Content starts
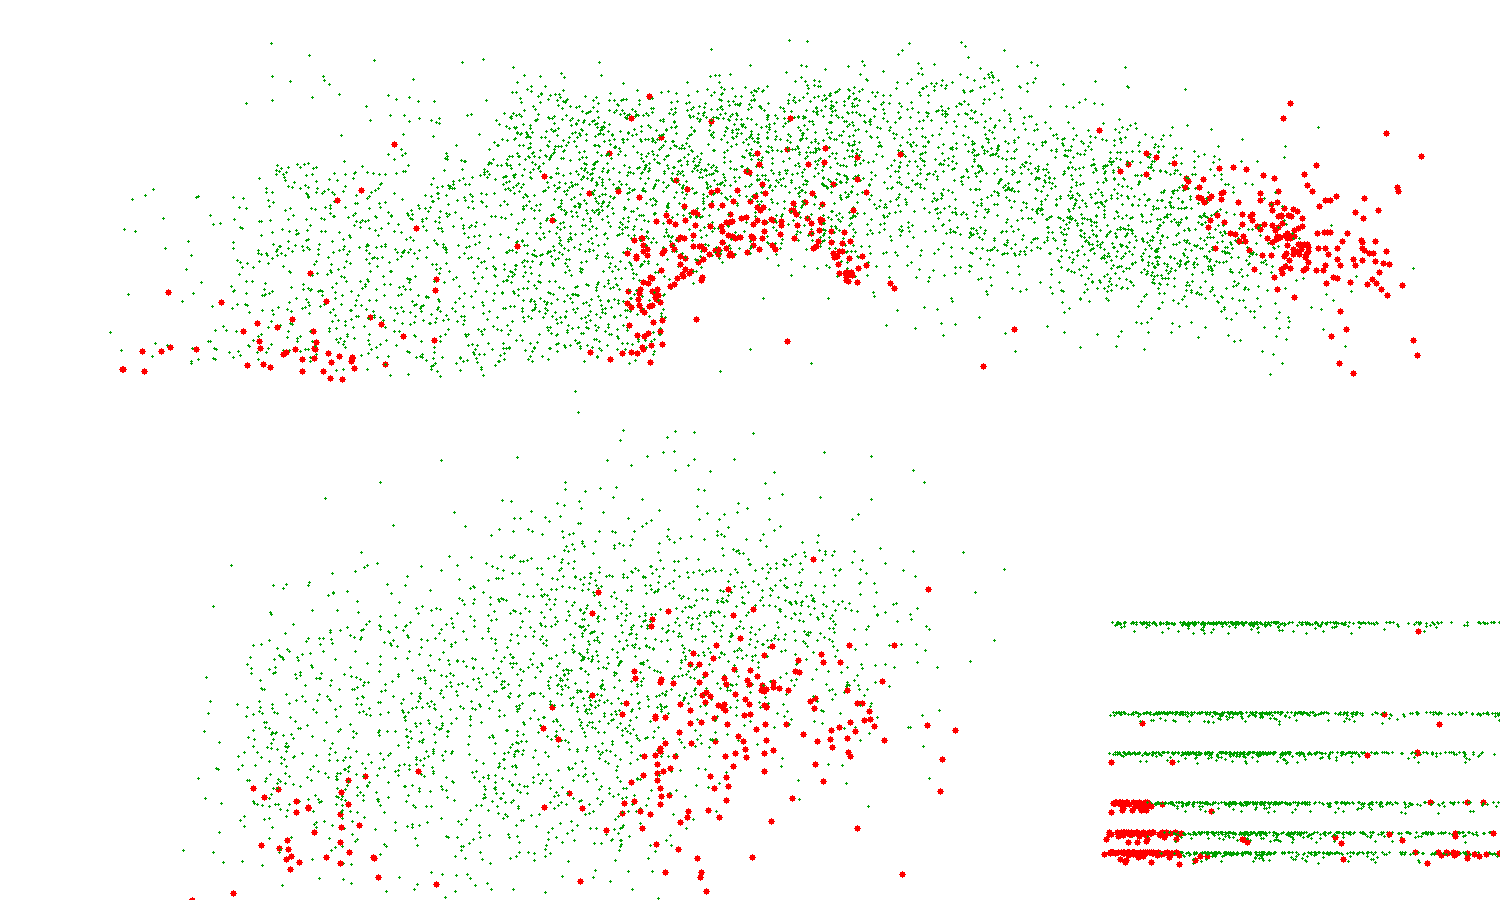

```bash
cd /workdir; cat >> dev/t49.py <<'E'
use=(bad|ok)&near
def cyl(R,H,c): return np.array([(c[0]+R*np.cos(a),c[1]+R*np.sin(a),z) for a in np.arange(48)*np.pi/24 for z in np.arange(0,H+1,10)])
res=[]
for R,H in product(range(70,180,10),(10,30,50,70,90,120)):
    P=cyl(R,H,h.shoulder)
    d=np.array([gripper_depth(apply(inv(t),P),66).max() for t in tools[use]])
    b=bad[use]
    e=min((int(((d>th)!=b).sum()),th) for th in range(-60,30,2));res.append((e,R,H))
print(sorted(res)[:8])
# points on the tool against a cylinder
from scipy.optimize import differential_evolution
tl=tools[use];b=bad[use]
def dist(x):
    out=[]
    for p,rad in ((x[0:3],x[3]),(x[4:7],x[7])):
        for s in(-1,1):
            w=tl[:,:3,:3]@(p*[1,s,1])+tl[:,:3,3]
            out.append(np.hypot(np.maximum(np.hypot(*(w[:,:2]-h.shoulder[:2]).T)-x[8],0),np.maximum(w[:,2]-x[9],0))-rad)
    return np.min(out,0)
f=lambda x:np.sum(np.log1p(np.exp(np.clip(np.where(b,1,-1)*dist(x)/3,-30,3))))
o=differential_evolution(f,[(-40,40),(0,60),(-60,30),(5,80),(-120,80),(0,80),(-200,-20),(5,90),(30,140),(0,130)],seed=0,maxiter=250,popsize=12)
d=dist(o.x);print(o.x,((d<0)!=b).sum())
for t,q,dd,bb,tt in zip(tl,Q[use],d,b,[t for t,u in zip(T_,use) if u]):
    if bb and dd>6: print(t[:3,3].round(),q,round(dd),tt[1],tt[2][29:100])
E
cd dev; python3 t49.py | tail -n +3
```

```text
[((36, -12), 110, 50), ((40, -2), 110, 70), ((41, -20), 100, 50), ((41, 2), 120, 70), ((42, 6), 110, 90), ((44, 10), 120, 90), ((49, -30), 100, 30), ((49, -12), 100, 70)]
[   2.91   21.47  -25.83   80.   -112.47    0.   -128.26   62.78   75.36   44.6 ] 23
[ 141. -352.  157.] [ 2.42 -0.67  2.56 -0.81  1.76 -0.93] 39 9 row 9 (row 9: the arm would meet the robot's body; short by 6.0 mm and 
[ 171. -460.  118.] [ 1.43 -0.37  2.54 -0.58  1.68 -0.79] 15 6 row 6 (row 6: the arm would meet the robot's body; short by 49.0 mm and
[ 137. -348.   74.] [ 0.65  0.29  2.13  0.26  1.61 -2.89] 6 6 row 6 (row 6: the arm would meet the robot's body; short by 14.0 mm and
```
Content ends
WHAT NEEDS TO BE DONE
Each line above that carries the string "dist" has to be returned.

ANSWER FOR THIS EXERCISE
def dist(x):
f=lambda x:np.sum(np.log1p(np.exp(np.clip(np.where(b,1,-1)*dist(x)/3,-30,3))))
d=dist(o.x);print(o.x,((d<0)!=b).sum())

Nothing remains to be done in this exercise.